DÉCARBONATION ET GAZ VERTS
Une vision à plus long terme, avec un système de compensation plus justement évalué, pourrait offrir aux gaziers l’opportunité de proposer des réponses innovantes très adaptées, notamment en captant et en stockant le CO2 afin de le valoriser sous diverses formes.
L’industrie gazière multiplie les efforts de recherche dans ce domaine. De par la publication des travaux de la Chaire “Gaz Naturel” – Petrosvibri à l’EPFL, menés par le professeur Lyesse Laloui, la Suisse fait d’ailleurs figure de leader en la matière. Elle possède la technologie et les propriétés géologiques qui lui permettraient, comme la Norvège, de séquestrer le CO2 dans le sous-sol mais la population et les politiques se montrent encore très frileux. Outre la décarbonation, le gaz doit également s’engager dans la voie de l’écologisation. En effet, même s’il représente la plus vertueuse des énergies fossiles, il n’en demeure pas moins fossile. L’industrie gazière, qui voit tout le potentiel d’un approvisionnement entièrement renouvelable, projette donc de porter la part des gaz renouvelables à 30 % du marché de la chaleur d’ici à 2030. Elle devrait pour cela bénéficier du soutien politique qui lui est encore refusé aujourd’hui. En effet, à l’heure actuelle le biogaz ne figure pas parmi les énergies renouvelables citées dans les prescriptions énergétiques applicables aux bâtiments. Encore pire, le biogaz importé par réseau est assujetti à la taxe sur le CO2…
Le rôle du gaz dans l’intégration des énergies renouvelables est également primordial. Car la vraie difficulté n’est pas tant le manque d’électricité mais le manque de phasage entre l’énergie disponible et la demande. Le réseau gazier, utile au transport autant qu’au stockage de l’énergie, lui permet de pallier avec souplesse les éventuelles carences d’approvisionnement (en hiver notamment) ou au contraire, de stocker sous forme gazeuse les excédents d’énergie photovoltaïque ou éolienne après leur conversion par électrolyse et méthanisation (powerto- gas)*.

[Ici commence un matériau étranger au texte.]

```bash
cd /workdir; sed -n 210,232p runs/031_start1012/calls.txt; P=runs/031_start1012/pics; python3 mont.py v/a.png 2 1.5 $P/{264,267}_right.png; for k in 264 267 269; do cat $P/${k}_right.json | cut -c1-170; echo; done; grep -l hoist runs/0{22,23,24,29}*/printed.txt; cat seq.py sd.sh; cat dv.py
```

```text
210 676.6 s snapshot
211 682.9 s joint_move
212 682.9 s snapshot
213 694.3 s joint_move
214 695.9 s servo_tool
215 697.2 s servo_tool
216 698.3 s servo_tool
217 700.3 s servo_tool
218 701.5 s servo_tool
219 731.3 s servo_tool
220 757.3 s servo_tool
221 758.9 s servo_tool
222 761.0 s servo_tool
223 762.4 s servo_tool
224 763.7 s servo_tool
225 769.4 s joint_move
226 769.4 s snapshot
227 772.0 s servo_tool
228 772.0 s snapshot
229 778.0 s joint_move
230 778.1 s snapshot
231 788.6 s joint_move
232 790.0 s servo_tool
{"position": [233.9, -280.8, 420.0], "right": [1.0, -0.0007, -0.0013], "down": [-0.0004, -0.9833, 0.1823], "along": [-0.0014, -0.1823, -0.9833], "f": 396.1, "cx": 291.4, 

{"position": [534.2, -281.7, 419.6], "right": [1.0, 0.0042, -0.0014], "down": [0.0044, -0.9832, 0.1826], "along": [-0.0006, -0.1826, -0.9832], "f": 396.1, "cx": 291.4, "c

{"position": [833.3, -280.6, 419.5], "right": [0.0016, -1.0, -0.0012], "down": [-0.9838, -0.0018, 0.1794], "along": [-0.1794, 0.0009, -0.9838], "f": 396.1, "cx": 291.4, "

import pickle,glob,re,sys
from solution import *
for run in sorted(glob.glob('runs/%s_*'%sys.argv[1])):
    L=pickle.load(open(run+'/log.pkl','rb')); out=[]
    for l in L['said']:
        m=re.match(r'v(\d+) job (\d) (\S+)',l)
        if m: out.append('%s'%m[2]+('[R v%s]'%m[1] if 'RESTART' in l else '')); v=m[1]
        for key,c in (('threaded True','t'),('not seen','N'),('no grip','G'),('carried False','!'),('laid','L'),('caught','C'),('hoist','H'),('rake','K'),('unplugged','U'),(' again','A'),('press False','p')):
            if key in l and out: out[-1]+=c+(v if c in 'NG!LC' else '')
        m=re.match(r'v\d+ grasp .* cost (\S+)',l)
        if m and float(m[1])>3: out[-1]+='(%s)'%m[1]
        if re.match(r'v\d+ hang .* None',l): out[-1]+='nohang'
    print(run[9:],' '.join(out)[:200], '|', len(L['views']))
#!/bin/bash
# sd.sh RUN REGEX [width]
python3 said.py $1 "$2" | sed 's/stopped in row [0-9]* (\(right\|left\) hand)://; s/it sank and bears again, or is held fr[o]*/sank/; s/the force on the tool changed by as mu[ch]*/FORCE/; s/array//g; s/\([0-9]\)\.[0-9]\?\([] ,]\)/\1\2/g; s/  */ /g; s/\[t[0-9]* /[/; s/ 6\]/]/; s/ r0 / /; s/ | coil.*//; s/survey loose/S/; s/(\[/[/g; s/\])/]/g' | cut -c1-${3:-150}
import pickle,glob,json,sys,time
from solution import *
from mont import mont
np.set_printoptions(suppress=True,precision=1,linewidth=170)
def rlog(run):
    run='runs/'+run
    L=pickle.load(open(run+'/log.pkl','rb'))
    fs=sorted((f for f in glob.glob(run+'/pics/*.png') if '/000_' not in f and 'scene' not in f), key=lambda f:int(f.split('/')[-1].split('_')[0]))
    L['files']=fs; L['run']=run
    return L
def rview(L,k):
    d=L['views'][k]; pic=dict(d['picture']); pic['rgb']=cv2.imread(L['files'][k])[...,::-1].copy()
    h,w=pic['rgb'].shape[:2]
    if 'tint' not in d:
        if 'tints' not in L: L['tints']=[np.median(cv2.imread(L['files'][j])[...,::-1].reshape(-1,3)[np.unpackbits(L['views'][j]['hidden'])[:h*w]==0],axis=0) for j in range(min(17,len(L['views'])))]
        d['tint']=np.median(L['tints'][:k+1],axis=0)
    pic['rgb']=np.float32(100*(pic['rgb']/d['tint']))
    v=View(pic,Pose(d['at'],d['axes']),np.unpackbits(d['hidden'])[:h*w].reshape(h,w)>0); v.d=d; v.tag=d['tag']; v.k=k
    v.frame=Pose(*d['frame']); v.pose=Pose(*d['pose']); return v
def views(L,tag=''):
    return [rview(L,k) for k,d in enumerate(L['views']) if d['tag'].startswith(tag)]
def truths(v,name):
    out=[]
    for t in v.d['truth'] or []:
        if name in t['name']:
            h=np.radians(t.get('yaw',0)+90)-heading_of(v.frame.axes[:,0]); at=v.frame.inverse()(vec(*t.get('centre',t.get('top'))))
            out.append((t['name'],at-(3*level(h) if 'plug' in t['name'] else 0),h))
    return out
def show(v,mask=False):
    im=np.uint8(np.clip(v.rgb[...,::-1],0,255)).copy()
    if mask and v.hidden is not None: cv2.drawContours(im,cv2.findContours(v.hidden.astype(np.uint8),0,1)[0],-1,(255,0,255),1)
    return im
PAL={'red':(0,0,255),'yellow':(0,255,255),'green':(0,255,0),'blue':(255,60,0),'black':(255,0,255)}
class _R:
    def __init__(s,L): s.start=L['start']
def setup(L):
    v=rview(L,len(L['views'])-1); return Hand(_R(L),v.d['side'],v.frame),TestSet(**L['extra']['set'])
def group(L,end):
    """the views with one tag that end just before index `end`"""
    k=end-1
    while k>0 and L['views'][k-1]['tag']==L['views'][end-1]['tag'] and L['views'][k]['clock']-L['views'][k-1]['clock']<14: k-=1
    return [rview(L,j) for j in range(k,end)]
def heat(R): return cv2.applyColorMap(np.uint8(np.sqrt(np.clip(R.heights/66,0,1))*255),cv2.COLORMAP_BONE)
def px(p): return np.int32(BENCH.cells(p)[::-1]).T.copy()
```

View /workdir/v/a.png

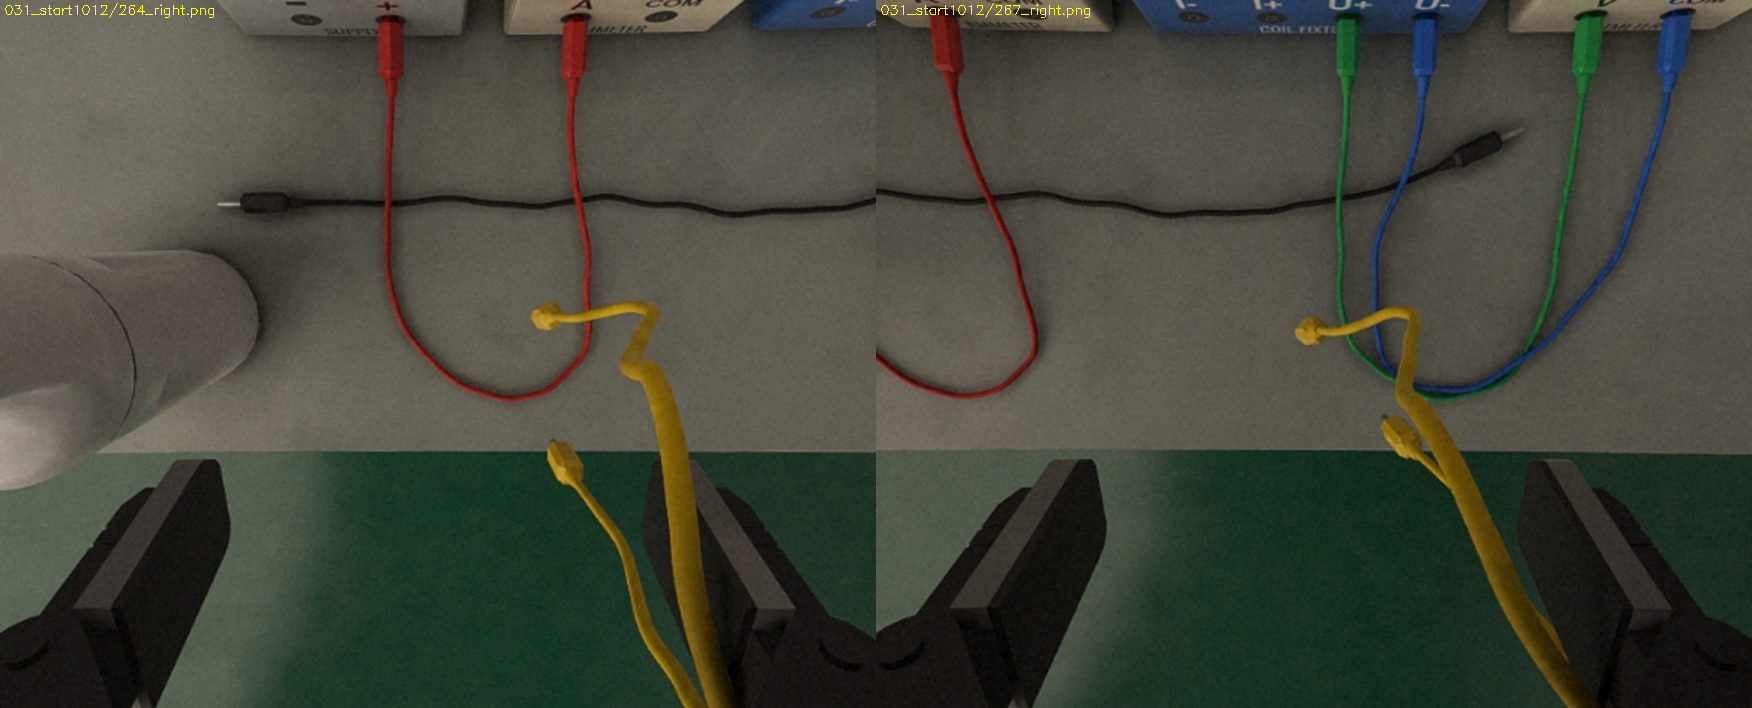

UNE PLACE ENCORE SUJETTE À CONTROVERSE
Le gaz est l’un des maillons forts de l’avènement d’un approvisionnement énergétique renouvelable et durable. Il répond aux exigences de sécurité d’approvisionnement ainsi qu’aux exigences écologiques dans une stratégie ambitieuse et évolutive. Dans cette vision pragmatique qui, en toute humilité, soutient que l’on ne peut pas encore se passer totalement du fossile, le gaz naturel fait partie de la solution et non du problème.
*Lorsque la demande d’énergie est inférieure à la production, la technique novatrice du powerto- gas permet de convertir l’électricité excédentaire d’origine renouvelable en hydrogène ou en méthane puis de l’injecter dans le réseau de gaz naturel afin de la stocker.